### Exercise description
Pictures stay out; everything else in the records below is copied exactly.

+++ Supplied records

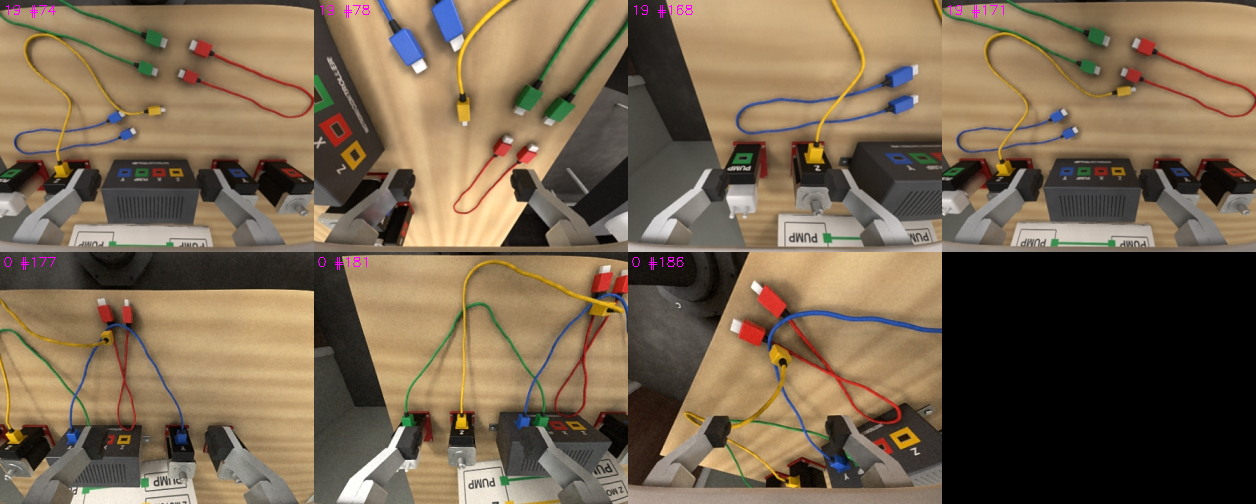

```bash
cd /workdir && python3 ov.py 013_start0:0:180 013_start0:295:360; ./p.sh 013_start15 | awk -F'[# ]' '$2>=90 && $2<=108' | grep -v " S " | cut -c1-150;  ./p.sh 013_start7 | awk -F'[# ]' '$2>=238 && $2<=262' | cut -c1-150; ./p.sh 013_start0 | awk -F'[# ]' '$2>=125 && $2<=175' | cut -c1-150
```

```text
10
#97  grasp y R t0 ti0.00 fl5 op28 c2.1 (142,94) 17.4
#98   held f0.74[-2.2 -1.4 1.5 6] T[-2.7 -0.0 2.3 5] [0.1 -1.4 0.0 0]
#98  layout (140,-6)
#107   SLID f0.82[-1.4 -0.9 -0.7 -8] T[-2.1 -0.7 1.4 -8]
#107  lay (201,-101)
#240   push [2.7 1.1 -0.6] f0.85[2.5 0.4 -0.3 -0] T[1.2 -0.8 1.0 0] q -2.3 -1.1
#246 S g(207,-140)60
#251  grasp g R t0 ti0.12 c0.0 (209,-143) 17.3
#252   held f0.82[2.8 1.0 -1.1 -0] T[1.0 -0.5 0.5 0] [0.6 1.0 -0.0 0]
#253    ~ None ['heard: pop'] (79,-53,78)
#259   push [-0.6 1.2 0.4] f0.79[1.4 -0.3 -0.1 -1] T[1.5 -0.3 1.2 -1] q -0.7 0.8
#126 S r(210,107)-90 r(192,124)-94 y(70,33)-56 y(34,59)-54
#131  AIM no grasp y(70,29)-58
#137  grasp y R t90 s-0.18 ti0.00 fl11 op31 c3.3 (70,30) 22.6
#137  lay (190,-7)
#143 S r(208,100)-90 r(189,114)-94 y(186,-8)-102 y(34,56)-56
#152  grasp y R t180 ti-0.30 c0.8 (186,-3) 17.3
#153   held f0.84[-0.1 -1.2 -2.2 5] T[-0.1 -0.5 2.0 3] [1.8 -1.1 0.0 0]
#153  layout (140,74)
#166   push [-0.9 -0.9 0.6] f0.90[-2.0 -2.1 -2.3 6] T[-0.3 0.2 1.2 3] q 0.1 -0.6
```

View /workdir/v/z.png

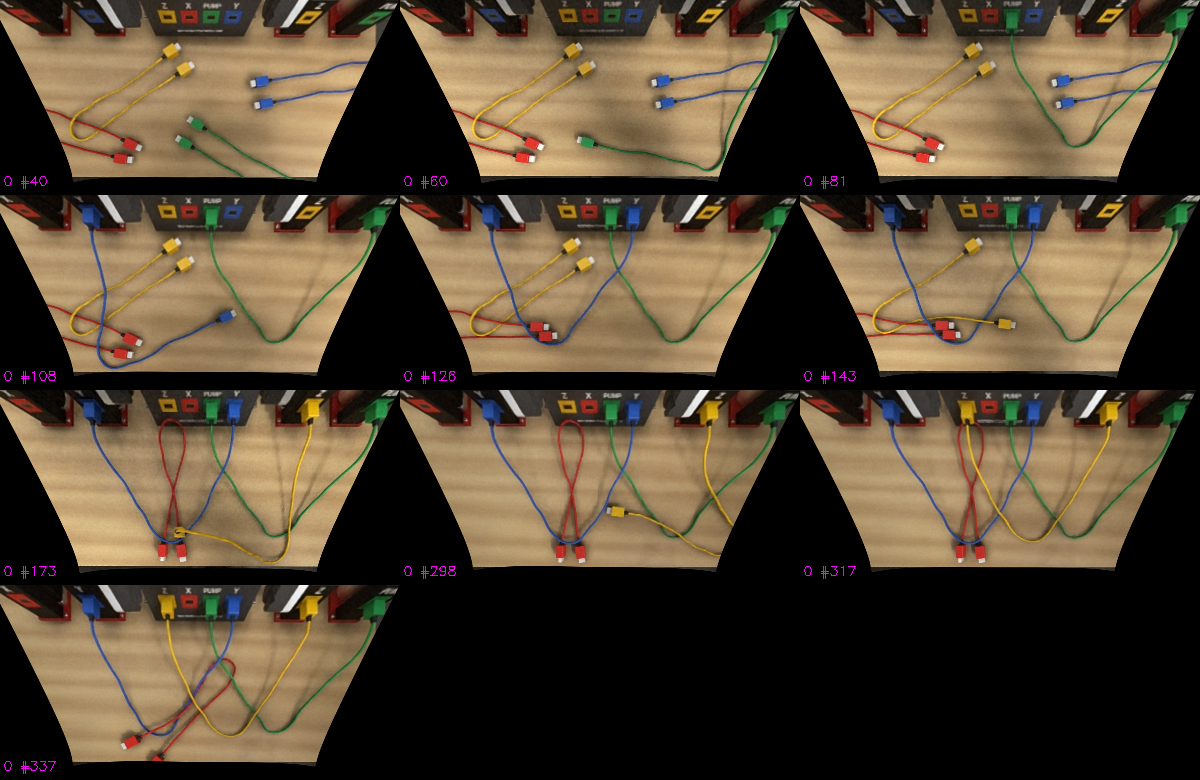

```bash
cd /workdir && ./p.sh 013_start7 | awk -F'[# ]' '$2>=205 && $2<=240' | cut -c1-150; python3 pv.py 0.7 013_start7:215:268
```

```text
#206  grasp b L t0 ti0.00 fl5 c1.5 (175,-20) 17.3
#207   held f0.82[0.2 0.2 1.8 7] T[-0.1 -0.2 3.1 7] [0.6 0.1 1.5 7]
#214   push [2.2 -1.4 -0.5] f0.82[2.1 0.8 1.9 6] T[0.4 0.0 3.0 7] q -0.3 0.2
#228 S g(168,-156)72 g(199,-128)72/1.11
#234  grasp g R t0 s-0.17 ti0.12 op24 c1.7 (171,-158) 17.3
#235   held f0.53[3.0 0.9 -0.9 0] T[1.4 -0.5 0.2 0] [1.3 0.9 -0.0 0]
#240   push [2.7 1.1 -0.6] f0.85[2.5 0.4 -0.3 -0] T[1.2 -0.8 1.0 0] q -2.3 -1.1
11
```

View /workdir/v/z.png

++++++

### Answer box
```bash
cd /workdir && python3 ov.py 013_start0:0:180 013_start0:295:360; ./p.sh 013_start15 | awk -F'[# ]' '$2>=90 && $2<=108' | grep -v " S " | cut -c1-150;  ./p.sh 013_start7 | awk -F'[# ]' '$2>=238 && $2<=262' | cut -c1-150; ./p.sh 013_start0 | awk -F'[# ]' '$2>=125 && $2<=175' | cut -c1-150
```

```text
10
#97  grasp y R t0 ti0.00 fl5 op28 c2.1 (142,94) 17.4
#98   held f0.74[-2.2 -1.4 1.5 6] T[-2.7 -0.0 2.3 5] [0.1 -1.4 0.0 0]
#98  layout (140,-6)
#107   SLID f0.82[-1.4 -0.9 -0.7 -8] T[-2.1 -0.7 1.4 -8]
#107  lay (201,-101)
#240   push [2.7 1.1 -0.6] f0.85[2.5 0.4 -0.3 -0] T[1.2 -0.8 1.0 0] q -2.3 -1.1
#246 S g(207,-140)60
#251  grasp g R t0 ti0.12 c0.0 (209,-143) 17.3
#252   held f0.82[2.8 1.0 -1.1 -0] T[1.0 -0.5 0.5 0] [0.6 1.0 -0.0 0]
#253    ~ None ['heard: pop'] (79,-53,78)
#259   push [-0.6 1.2 0.4] f0.79[1.4 -0.3 -0.1 -1] T[1.5 -0.3 1.2 -1] q -0.7 0.8
#126 S r(210,107)-90 r(192,124)-94 y(70,33)-56 y(34,59)-54
#131  AIM no grasp y(70,29)-58
#137  grasp y R t90 s-0.18 ti0.00 fl11 op31 c3.3 (70,30) 22.6
#137  lay (190,-7)
#143 S r(208,100)-90 r(189,114)-94 y(186,-8)-102 y(34,56)-56
#152  grasp y R t180 ti-0.30 c0.8 (186,-3) 17.3
#153   held f0.84[-0.1 -1.2 -2.2 5] T[-0.1 -0.5 2.0 3] [1.8 -1.1 0.0 0]
#153  layout (140,74)
#166   push [-0.9 -0.9 0.6] f0.90[-2.0 -2.1 -2.3 6] T[-0.3 0.2 1.2 3] q 0.1 -0.6
```

View /workdir/v/z.png


```bash
cd /workdir && ./p.sh 013_start7 | awk -F'[# ]' '$2>=205 && $2<=240' | cut -c1-150; python3 pv.py 0.7 013_start7:215:268
```

```text
#206  grasp b L t0 ti0.00 fl5 c1.5 (175,-20) 17.3
#207   held f0.82[0.2 0.2 1.8 7] T[-0.1 -0.2 3.1 7] [0.6 0.1 1.5 7]
#214   push [2.2 -1.4 -0.5] f0.82[2.1 0.8 1.9 6] T[0.4 0.0 3.0 7] q -0.3 0.2
#228 S g(168,-156)72 g(199,-128)72/1.11
#234  grasp g R t0 s-0.17 ti0.12 op24 c1.7 (171,-158) 17.3
#235   held f0.53[3.0 0.9 -0.9 0] T[1.4 -0.5 0.2 0] [1.3 0.9 -0.0 0]
#240   push [2.7 1.1 -0.6] f0.85[2.5 0.4 -0.3 -0] T[1.2 -0.8 1.0 0] q -2.3 -1.1
11
```

View /workdir/v/z.png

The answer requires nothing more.